Go figure. 0% poverty capital turned globalization into a momentum con job. Since there was no income nor yield due to outsourced demand, capital was forced to cannibalize itself to create an illusory "income stream". In the context of the vaunted short volatility trade, it comes in the form of elevating one's own asset values toward infinity, while pretending that volatility compression can go on indefinitely. The fantasy of covering half the distance to the wall with each step, while never actually touching the wall. But then comes reality: margin balances max out. Momentum reverses. The butterfly flaps its wings, and next thing you know there's no one else on the other side of the trade. Textbooks don't cover tequila on the linoleum and angry spouses wondering why the college fund is in Bitcoin. 

Eventually the compressed animal spirits bolt out of the barn, inconveniently expanding the trading range. The entire charade is ruined.  



Where? Junk bonds. Oil. Muni bonds. Netflix. Amazon. Bitcoins. Semiconductors. Junk IPOs. Chinese Tech. Vancouver crack shacks.

Everywhere 0% is accepted.  

The delusion that Central Banks can control their frankenmonster is a first order fantasy. They already lost control on the way up, so they sure as hell are not going to have any control on the way down. To be sure, China will try to fiddle fuck around with their casino. They outright banned selling in 2015. In the event, the Shanghai Composite only lost 60%. Something about no one wanting to buy stocks that can be halted for weeks at a time. The law of unintended boneheads.   

Skynet trades globally on millisecond boundaries. It doesn't wait six weeks for the next meeting of the League Of Extraordinary Money Printers. 















The Crack Up Boom

Global central banks have lost control over their monetary acid trip. There is now an 80% probability of global coordinated asset crash. Plus or minus 20%. The fate of the financial system rests on BitCasino...

ZH (July, 2017): New Accounts Highest Since DotCom Bubble











2011 deja vu: fake reflation, Fed rolloff, fiscal cliff, fool's gold

Been there, done that...




Based upon the parabolic trajectory of Bitcoin, the chance of a major crash is now 80%:



It's called too far, too fast. The vast majority of people buying this thing have no clue why they're buying it other than sheer speculation - as it was with Dotcom stocks and the housing bubble. Most of the people buying Crypto were too young to learn from the prior two bubbles, hence "this time it's different", the same refrain we heard the last two times.

When Bitcoin crashes it will domino crash the rest of the cryptocurrencies, which are largely denominated in Bitcoin. ~1200 ponzi schemes built on top of an even bigger ponzi scheme.

What makes BitCasino somewhat "unique" is the fact liquidity is purposely reduced the more it increases in value. This is the "hashrate difficulty" setting which automatically increases, requiring more and more computing power to keep the currency functioning. Whoever thought of that was a fucking genius. Putting futures on this thing is the dumbest thing the futures exchanges have ever considered. Might as well put futures on horse races. Imagine putting 20x leverage on a currency that can take hours or even days to clear. It's a disaster wanting to happen, rife for manipulation. So far there's been no good way to short this thing. Wait until large scale speculators can short this thing until the miners disappear and there's no way out. 
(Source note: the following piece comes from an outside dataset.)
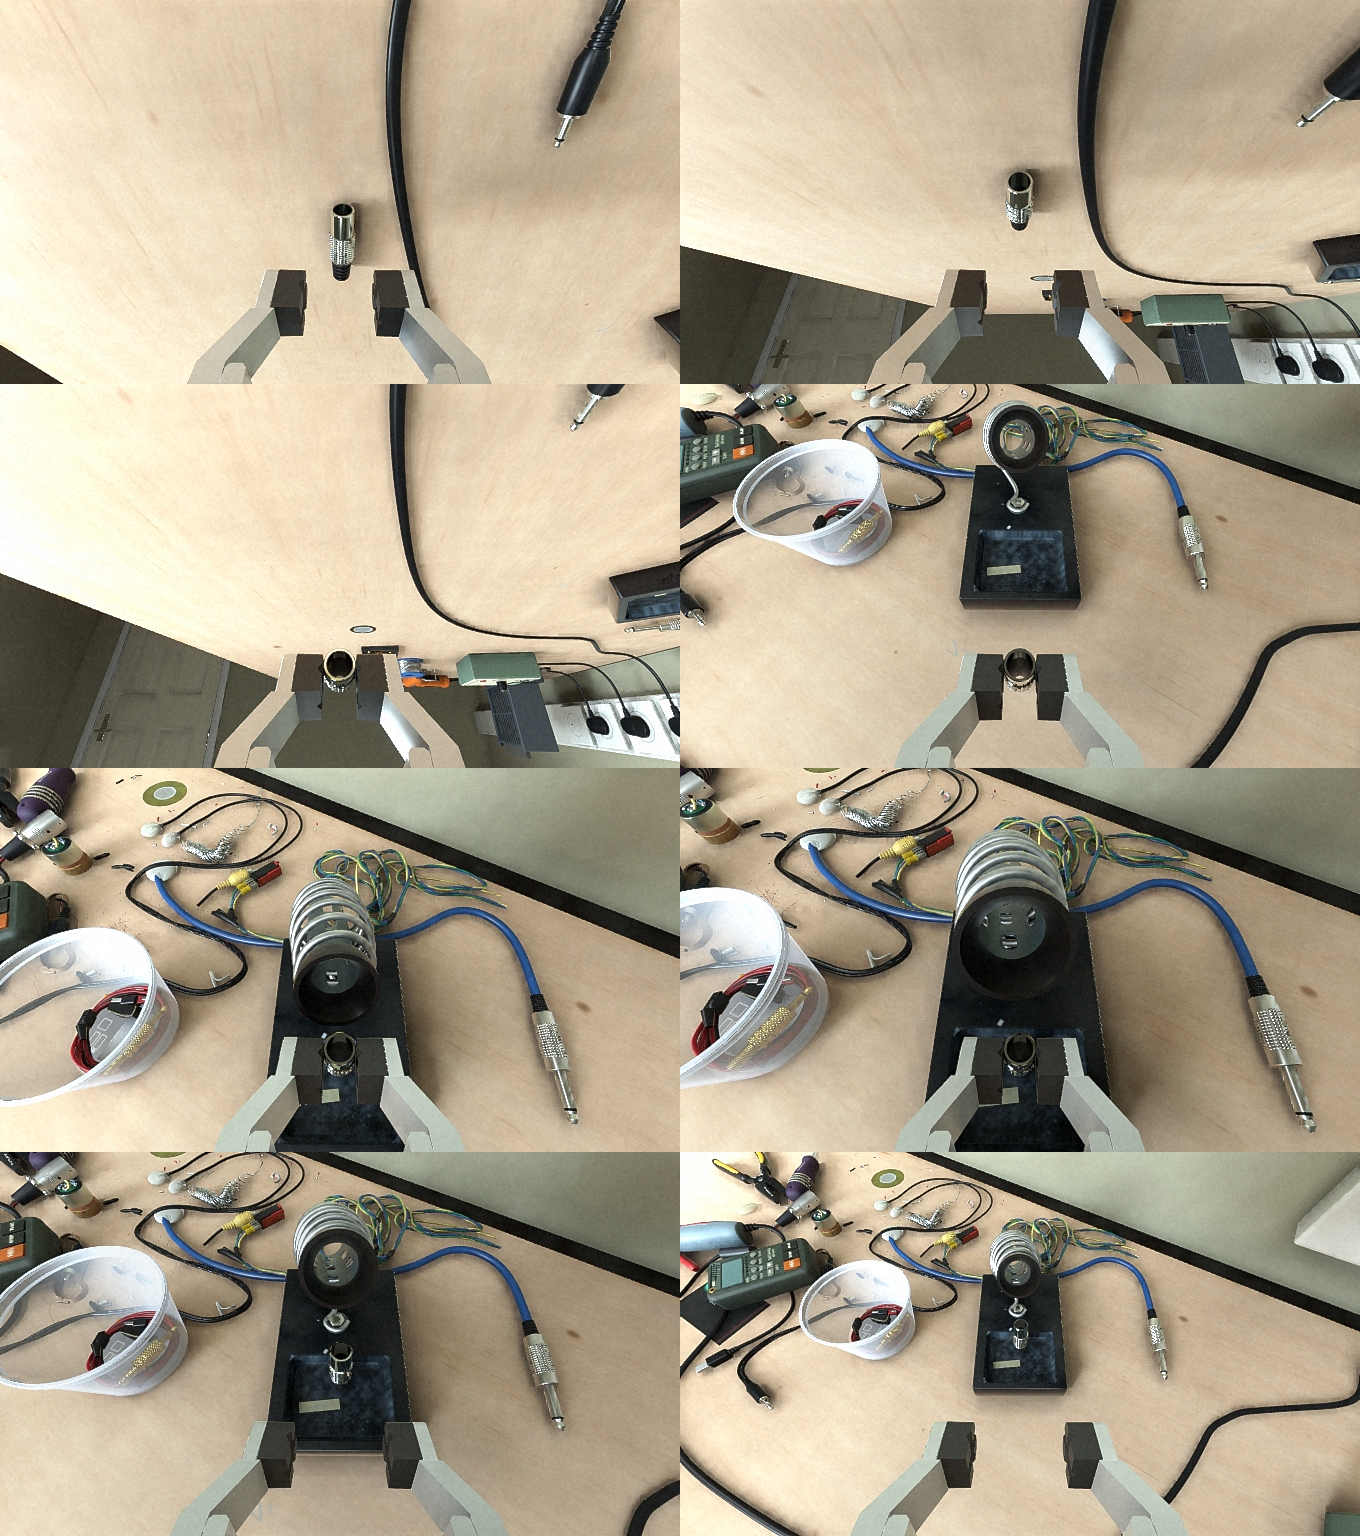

Suffice to say when, not if, this thing implodes it will be spectacular to say the least...

In the meantime it's merely a visual indication of how much control Central Banks have lost over their monetary acid trip:

$10,000 should break any time now...







Semiconductor stocks are starting to leave the mining party early...




Can Bitcoin crash the global financial system? In the same way that Lehman pricked an eight year housing bubble, yes...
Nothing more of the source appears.